The new tape shows a man happily cradling a baby on his knee. That could be one of two dead babies shown in the funeral footage, wrapped together in a single blanket as a makeshift shroud. It also shows children playing at the wedding. The tape of the burials shows the bodies of at least two children, one of them without a head. The Americans have conceded that up to six women may have died in the attack, but insist that no children were killed. So far, they have offered no explanation of the video footage of children being buried.
 
US forces appeared to give a little ground in the face of the growing evidence. There is to be an investigation of the incident. "We have not denied anything.
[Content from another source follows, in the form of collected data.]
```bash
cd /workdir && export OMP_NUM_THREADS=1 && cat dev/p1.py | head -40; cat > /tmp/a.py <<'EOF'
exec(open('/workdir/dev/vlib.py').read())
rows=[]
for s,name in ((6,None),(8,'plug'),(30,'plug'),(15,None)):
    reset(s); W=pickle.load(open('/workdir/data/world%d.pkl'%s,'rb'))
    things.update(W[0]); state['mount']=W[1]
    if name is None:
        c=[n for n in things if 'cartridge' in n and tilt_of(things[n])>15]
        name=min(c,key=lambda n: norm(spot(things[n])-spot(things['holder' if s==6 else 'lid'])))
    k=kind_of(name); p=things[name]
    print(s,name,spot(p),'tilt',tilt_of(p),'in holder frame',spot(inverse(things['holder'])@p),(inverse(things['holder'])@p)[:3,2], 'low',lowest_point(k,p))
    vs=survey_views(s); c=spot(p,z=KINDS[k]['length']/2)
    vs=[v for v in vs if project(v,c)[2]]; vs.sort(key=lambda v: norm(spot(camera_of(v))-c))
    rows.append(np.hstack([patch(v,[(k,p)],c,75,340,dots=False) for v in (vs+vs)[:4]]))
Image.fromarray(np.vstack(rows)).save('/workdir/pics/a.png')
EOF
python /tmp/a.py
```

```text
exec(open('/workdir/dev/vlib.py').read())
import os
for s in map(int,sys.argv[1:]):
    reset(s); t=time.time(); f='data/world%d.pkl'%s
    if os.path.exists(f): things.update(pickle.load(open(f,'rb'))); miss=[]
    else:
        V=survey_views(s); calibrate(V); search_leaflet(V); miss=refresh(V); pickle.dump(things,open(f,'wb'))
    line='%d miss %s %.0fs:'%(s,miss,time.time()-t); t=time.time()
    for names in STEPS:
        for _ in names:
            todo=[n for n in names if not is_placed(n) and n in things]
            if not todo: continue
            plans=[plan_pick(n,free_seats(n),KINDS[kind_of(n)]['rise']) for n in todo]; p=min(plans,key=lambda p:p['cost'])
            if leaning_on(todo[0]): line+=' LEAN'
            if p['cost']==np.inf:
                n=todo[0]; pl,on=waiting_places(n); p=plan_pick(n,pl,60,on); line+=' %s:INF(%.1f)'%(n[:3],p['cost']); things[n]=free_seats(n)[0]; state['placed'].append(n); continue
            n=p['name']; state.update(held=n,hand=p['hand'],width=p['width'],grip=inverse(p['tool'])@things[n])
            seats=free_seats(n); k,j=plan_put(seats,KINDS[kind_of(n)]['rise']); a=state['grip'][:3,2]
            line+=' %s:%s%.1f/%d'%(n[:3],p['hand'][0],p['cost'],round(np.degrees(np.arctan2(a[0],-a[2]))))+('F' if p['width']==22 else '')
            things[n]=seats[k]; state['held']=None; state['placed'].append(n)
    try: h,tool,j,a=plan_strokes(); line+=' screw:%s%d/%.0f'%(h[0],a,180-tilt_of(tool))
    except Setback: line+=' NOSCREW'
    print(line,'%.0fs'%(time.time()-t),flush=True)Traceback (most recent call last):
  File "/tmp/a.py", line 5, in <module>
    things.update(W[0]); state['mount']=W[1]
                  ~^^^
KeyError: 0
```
We are very open to whatever evidence that comes forward," a military official was quoted as saying yesterday. "We still believe that when we got on the ground the intelligence that caused us to believe there were targets on the ground still remains the same. That's unchanged."
 
He added: "It could be that there was a wedding ... but there are still a lot of things we don't know which is why we are going to do the investigation." The main US military spokesman in Iraq, Brigadier-General Mark Kimmitt, had earlier said: "Bad people have parties too."
 
The attack took place in the early hours of last Wednesday at the remote desert village of Makradheeb, about 10 miles from the Syrian border. US forces have said for months that foreign Islamic fighters were slipping into Iraq across the Syrian border to take part in the insurgency against the occupation.
 
The new tape starts with wedding guests arriving in pick-up trucks across the desert, among them the highly decorated pick-up truck carrying the bride. It is possible that US forces mistook this traditional wedding motorcade for foreign fighters racing across the desert to evade capture.
 
The large wedding tent which was filmed flattened after the US attack, and the facade of a house that was shown badly damaged in later footage are both clearly visible in the wedding party tape. Survivors have described air strikes that began in the middle of the night without warning. US forces claim they sent in a ground force first, which only returned fire after it was fired upon. Witnesses say ground troops did not arrive until after several hours of air strikes.
 
The new video shows hours of wedding celebrations. It shows few images of women, but the two sexes are segregated at traditional weddings in Iraqi tribal society, and it would be considered unacceptable to film the women. Male children are shown repeatedly with the men in the video.
 
It contains hours of footage of Iraqi men in white dishdasha robes performing traditional dances inside the tent. The family of a well-known Iraqi wedding singer, Hussein Ali, have come forward to say he was performingat the wedding and was killed in the American attack. He is clearly visible performing on the tape.
 
Basem Ishab Mohammed, a Baghdad musician who claims to have been the only one of the musicians at the party to survive the US attack, said the video was shot on Monday 17 May. The attack took place in the early hours of Wednesday 19 May, but Mr Mohammed said there had been two days of celebrations, which is not unusual at Iraqi weddings.